Dr. Cannon gave Donny the go ahead to resume life as normal, football too,  with no restrictions. His sternum is healed well.  As his mom, both  exciting and frightening. Donny is scared too.  Scared he won't be as good, scared he has all this stuff in him and mainly that no one knows why it happened.  Also frightening was hearing Dr. Cannon say 40% chance it will happen again but we don't know triggers as we don't know why this happened. He said "this is just as likely to happen in math class as it is on the football field in your case.  That is what the defibrillator is for." Despite some fear, Donny wants to play football. As his mom playing and not playing scare me as both have risks..... 

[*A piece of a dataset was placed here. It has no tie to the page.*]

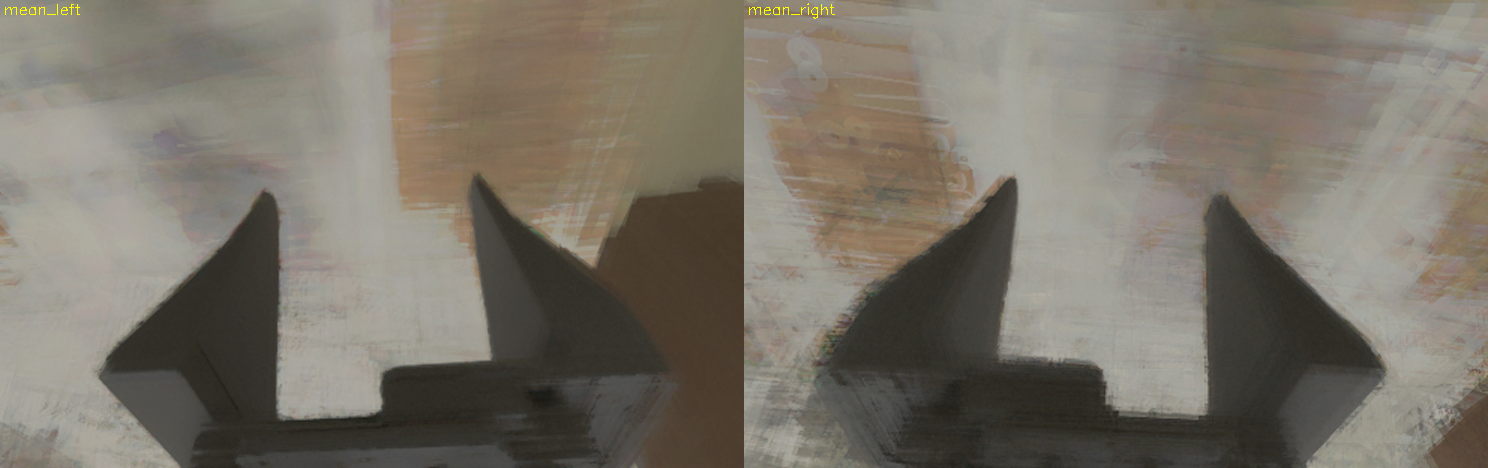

Even though Donny said he is playing Dr. Cannon said "start football and if it causes you too much anxiety it's ok to do something else." He also had a long conversation with us again about post cardiac arrest grief.  I appreciate his attention to the emotional side of this.  This is being addressed with behavioral health as well.  We have to try and focus on the 60% chance this will never happen again and that he has a device constantly monitoring and recording the electrical activity in his heart.  His device doesn't just shock it also paces (if needed)  and corrects electrical issues.  They have his callibrated for a athlete so it doesn't get alarmed over  fast normal rhythms.  I have asked repeatedly about success rates of defibrillators and they just tell me very good but nothing in 100% 

Picture is in the office today.  The little machine on Donny's belly connected with his defibrillator and interrogated it, challenged it and made it take over beating his heart. He said it felt weird... I'd imagine so but his face didn't say so. He sat there cool as a clam as usual.  Dr. Cannon still gets a kick out of his quiet personality. 

We appreciate all the thoughts, prayers and generosity we have received from our  friends, family and community.  We can't thank you all enough.